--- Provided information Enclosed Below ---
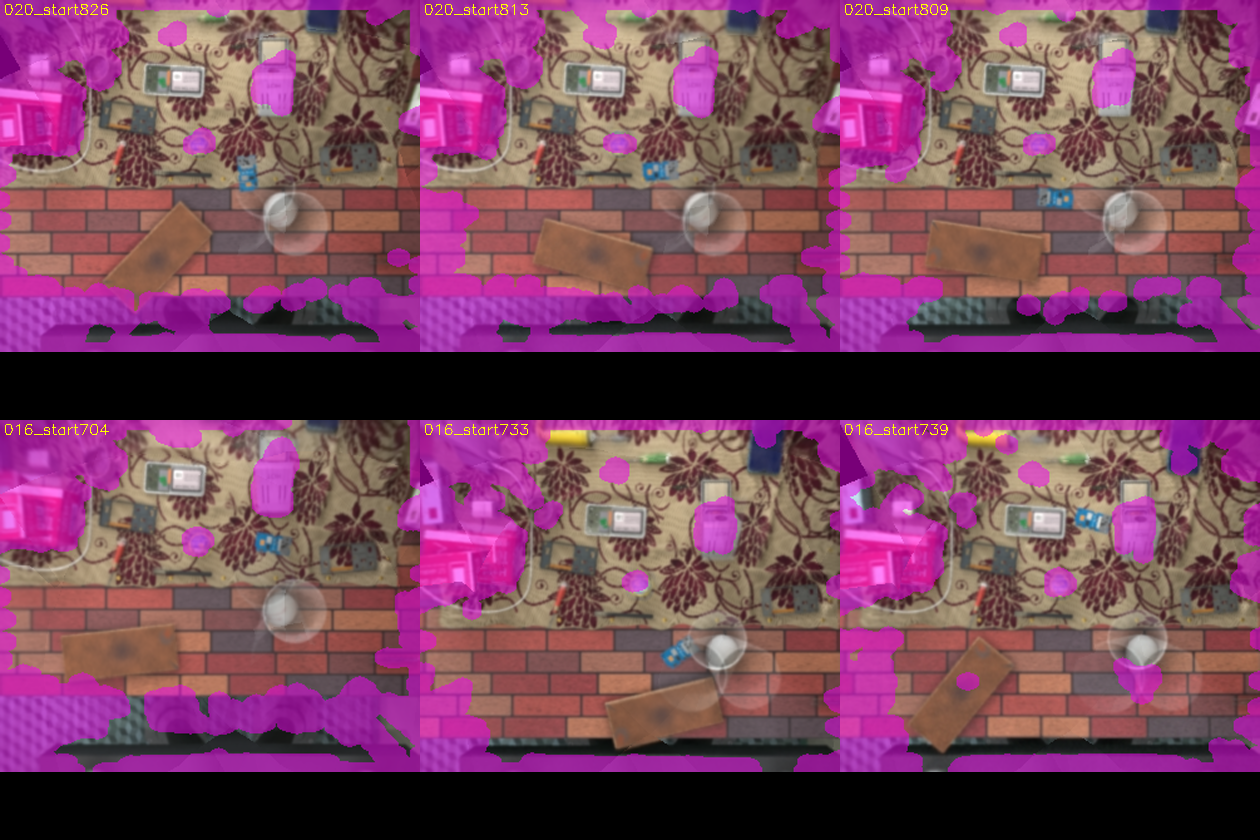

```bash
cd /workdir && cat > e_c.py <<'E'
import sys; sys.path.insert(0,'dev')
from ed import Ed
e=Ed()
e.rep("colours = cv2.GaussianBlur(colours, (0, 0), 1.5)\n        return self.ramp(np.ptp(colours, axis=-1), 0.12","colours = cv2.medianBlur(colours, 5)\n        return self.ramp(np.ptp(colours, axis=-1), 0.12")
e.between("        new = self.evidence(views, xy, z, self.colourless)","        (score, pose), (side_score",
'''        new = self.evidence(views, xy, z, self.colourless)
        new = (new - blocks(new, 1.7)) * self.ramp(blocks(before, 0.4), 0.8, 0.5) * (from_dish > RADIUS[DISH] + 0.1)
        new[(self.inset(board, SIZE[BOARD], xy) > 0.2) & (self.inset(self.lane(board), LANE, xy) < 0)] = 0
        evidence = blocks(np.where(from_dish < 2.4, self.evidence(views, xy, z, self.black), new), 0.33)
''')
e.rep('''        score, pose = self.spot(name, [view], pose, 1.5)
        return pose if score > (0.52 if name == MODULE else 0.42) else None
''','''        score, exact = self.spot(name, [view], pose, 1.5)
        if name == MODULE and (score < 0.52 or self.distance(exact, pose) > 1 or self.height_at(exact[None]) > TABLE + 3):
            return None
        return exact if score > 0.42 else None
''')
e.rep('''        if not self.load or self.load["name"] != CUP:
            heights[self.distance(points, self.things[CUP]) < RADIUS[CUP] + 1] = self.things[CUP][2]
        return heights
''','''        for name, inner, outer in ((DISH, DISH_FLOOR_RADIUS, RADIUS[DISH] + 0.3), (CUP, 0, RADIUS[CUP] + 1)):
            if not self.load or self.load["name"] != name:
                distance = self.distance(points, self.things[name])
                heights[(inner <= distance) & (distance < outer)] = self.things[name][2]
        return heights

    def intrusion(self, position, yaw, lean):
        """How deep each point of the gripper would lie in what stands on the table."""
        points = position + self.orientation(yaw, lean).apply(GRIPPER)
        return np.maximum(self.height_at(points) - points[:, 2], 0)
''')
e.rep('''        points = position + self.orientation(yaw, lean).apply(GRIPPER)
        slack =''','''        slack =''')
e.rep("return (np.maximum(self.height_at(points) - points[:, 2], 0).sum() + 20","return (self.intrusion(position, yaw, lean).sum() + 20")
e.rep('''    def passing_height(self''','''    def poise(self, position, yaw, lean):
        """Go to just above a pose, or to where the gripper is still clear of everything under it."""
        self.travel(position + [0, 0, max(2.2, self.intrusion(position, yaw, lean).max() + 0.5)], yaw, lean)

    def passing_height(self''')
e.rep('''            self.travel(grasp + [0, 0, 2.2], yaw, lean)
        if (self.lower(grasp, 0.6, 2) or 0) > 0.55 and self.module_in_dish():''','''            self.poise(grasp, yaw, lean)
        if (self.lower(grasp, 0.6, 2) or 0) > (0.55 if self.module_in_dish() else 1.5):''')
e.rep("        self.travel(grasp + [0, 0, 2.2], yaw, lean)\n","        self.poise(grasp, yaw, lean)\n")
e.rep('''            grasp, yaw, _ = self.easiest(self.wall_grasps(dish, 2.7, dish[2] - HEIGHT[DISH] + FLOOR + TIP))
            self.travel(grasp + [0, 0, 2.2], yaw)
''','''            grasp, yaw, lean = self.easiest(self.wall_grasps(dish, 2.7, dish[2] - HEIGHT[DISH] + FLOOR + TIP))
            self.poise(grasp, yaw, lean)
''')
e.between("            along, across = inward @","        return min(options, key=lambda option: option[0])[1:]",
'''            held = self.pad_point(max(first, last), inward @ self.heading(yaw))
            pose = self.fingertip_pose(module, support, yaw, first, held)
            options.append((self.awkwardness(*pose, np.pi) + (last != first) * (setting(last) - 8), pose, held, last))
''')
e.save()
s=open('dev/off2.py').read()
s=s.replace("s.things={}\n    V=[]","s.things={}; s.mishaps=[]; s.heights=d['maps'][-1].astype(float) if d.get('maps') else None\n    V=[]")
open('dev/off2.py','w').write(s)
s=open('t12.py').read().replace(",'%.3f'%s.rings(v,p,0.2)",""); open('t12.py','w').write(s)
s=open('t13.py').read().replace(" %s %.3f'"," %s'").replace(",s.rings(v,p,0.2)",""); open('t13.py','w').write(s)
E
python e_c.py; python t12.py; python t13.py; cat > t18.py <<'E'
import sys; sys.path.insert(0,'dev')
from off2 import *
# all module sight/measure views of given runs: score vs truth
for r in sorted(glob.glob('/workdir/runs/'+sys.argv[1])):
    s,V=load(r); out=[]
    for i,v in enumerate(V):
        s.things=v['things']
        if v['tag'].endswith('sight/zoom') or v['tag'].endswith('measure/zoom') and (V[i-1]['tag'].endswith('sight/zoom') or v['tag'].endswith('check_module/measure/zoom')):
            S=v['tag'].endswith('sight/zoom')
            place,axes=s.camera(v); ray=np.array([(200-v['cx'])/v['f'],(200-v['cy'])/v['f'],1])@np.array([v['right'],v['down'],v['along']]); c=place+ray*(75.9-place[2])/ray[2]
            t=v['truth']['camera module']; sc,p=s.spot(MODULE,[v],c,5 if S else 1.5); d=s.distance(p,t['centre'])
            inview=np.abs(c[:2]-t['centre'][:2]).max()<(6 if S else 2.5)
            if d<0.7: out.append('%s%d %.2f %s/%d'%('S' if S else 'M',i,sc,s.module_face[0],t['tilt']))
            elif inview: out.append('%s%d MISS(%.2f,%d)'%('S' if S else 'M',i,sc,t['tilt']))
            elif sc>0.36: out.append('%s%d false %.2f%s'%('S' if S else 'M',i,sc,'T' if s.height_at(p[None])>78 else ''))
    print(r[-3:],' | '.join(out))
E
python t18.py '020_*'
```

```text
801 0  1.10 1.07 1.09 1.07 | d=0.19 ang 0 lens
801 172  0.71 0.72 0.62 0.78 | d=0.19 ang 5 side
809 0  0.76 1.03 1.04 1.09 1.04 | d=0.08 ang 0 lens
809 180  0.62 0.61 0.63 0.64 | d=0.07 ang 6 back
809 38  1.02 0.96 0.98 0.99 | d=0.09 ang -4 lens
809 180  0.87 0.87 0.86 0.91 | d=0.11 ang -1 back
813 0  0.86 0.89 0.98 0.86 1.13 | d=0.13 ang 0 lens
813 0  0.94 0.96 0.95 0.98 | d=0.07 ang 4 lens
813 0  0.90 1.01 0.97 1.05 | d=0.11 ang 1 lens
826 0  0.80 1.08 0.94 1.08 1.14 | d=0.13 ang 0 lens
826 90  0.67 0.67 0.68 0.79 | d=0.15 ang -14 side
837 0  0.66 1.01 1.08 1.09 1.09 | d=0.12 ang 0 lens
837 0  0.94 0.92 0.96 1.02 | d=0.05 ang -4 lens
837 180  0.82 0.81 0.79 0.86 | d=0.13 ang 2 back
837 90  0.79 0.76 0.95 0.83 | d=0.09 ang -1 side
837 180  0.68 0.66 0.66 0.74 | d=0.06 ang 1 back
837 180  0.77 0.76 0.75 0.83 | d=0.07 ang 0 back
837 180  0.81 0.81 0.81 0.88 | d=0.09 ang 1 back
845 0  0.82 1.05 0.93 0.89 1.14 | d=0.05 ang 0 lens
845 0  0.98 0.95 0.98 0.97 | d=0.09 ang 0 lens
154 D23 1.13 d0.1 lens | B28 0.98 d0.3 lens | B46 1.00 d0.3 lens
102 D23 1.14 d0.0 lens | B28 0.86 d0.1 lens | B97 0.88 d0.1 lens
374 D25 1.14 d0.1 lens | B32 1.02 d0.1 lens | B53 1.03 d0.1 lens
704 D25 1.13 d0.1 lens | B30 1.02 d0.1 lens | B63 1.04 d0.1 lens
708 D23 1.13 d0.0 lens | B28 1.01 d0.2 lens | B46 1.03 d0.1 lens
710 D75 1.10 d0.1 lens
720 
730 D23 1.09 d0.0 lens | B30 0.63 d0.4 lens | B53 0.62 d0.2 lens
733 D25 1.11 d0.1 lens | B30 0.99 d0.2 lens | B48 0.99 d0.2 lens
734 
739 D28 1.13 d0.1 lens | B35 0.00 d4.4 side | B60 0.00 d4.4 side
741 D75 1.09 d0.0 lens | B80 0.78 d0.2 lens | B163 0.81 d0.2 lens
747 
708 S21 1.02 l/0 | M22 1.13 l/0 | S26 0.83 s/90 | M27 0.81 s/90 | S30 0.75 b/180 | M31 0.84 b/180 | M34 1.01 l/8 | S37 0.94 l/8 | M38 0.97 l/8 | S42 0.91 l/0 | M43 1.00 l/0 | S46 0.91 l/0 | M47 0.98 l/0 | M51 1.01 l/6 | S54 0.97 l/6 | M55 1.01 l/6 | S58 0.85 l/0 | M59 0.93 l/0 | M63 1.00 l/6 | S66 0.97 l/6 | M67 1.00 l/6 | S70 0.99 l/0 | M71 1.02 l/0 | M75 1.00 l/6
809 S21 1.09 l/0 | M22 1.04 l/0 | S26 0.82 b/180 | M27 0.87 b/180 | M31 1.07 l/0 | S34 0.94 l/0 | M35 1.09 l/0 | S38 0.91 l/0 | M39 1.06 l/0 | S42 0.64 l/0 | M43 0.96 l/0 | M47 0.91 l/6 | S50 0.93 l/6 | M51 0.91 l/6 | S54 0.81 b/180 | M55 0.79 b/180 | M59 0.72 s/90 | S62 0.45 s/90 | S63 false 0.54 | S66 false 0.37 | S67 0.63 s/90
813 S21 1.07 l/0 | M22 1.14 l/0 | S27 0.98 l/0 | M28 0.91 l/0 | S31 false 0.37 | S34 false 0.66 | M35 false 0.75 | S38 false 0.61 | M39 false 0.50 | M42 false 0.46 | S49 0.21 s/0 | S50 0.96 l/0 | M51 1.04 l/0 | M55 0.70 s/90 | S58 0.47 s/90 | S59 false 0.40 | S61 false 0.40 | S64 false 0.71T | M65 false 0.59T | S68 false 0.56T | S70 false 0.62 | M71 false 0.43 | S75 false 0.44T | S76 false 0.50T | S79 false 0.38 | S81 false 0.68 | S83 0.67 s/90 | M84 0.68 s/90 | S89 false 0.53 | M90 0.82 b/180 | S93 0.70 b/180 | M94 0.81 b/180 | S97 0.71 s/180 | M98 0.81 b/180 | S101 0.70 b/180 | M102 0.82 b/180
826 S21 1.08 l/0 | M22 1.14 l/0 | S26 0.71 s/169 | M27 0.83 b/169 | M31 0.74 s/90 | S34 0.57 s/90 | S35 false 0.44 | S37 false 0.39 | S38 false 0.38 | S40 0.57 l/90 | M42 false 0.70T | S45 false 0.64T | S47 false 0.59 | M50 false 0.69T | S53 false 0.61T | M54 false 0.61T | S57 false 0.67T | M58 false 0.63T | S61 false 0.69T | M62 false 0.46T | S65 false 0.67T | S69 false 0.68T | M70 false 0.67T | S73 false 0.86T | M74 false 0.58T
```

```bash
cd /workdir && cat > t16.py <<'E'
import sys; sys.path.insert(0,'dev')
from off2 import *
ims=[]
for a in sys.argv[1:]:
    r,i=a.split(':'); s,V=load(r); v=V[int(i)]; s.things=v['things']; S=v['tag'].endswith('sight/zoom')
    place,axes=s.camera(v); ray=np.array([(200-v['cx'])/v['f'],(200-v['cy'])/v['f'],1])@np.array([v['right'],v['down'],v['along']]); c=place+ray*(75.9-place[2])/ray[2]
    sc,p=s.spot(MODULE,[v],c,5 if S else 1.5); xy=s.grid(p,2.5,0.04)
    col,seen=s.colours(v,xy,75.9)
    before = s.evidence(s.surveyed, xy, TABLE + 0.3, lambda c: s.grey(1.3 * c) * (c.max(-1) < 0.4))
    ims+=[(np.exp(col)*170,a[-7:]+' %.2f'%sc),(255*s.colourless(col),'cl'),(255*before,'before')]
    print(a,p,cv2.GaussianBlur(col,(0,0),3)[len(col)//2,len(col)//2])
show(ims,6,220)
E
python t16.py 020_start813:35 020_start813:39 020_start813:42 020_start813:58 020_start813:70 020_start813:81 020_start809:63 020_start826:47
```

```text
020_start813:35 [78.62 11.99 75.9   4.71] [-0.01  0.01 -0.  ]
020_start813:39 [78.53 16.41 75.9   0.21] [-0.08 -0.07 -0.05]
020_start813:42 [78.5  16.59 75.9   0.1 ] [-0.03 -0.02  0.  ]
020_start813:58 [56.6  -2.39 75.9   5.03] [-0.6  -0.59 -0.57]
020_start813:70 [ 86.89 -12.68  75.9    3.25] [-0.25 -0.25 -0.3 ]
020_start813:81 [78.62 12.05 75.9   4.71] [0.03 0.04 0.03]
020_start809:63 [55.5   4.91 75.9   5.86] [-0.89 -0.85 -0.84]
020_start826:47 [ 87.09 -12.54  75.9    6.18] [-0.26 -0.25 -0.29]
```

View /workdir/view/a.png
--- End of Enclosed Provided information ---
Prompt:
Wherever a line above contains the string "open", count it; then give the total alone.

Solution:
4